Step One, Collaborate: Emerson Stage Plans a Season

In order to do this, Emerson Stage has a process that we’ve used to select our past two seasons and that we are using to select our 2022-2023 season. This process begins with all community members of, and stakeholders in, the performing arts department at Emerson College being invited to anonymously submit titles that they would like considered for the upcoming season. The first challenge in increasing that shared interest and sense of responsibility in the season selection process is encouraging participation in the submission process from everyone. I know there are titles that students love, feel connected to, and are curious about, so it becomes a question of turning a casual, “You know, you should consider producing this title or that title,” into a more formal submission that gets the submitter (anonymously) sharing the reason for their personal level of enthusiasm. Not everything is going to be the right choice for Emerson Stage’s producorial and pedagogical needs, but the more fascinating temperature check comes from seeing what stakeholders submit.

Over the course of the summer, all submissions are vetted by one of five subcommittees, covering the different BFA programs: acting, theater, design/tech and stage management, musical theater, and theater education. Each of these subcommittees is made up entirely of students and led by a faculty member. For our 2022-2023 season, over ninety titles were submitted for the subcommittees to vet. The challenge then becomes deciding how the members of each subcommittee begin to make calls on which titles should move forward as they make their way through this first pass of vetting.

Each subcommittee has some specific criteria since each of these choices will impact different program curricula in different ways. But each subcommittee needs to consider the underlying questions: Can Emerson Stage produce this show? Should Emerson Stage produce this show? Do we have the right and the ability to tell this story as intended by the playwright without causing unintentional or intentional harm? At the end of the summer, each subcommittee puts forth its top five titles from the submissions for further consideration by the full Season Selection Committee. The idea here is that every title that we really begin to consider has passed through the brains and hearts of our students.

Then, the Emerson Stage Committee takes these top five titles from each subcommittee and starts slowly and carefully piecing them together into our nine-show season. While originally the Emerson Stage Committee was made up of only faculty and staff, for the past three years it has been joined by a student representative from each of the five subcommittees and a sixth at-large student representative, making it more representative of the department .

The task of season selection is framed for all involved through our mission statement: The purpose of the Emerson Stage season is to safely produce a diverse range of necessary stories that give us the opportunity to experience different styles and voices that we can and should elevate. So, when examining these top five titles from the subcommittees, we need to consider what opportunities they offer, whose story is being told, and if Emerson Stage has the capabilities to tell it truthfully and fairly.

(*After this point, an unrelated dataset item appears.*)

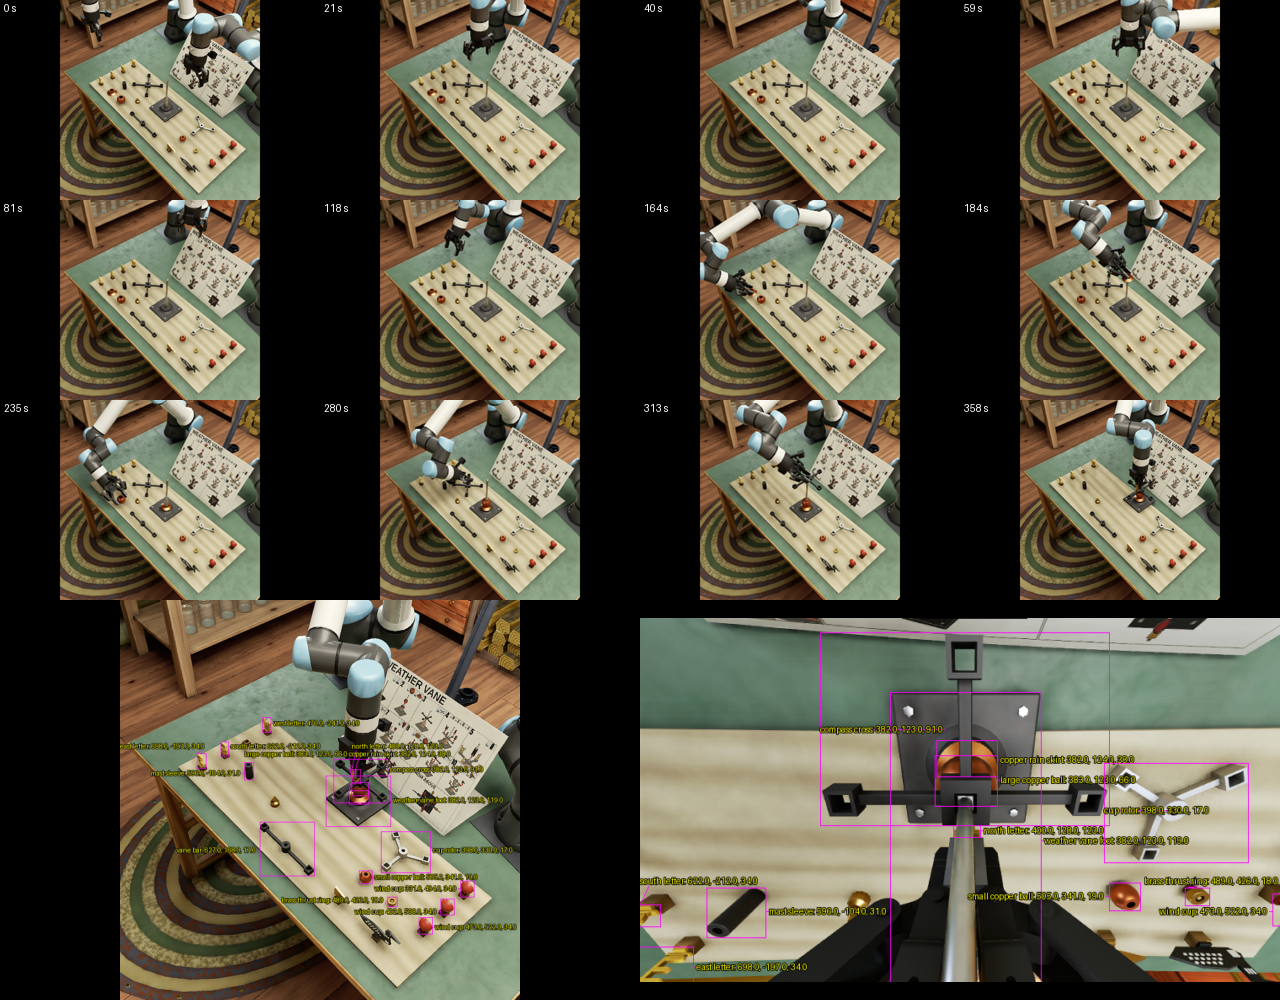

Of course, the desire to tell the stories featured in each title put forward isn’t the only piece of the equation. There are considerations that are highly visible to some areas and invisible to others. For example, in an effort to create as many opportunities as possible for our acting students, we might elect to program a season of shows that all offer cast sizes of twenty people or more. However, there is no way that our costume shop could accommodate large cast shows all season long, so even with enthusiasm for multiple large cast shows, there needs to be a balance. This balance often catches students by surprise as they begin to shift their perspective from individual needs to season needs.

In addition to costume shop considerations, what about our student designers across the disciplines? If we put on a season of all hyper-contemporary plays, do we deny our designers the opportunity to build period costumes or design a unit set? While titles that skew more towards nonrealistic uses of space or hyper-contemporary costume needs might initially garner a lot of enthusiasm, to overprogram them in a season that would miss the mark for our pedagogical needs as a laboratory for our designers.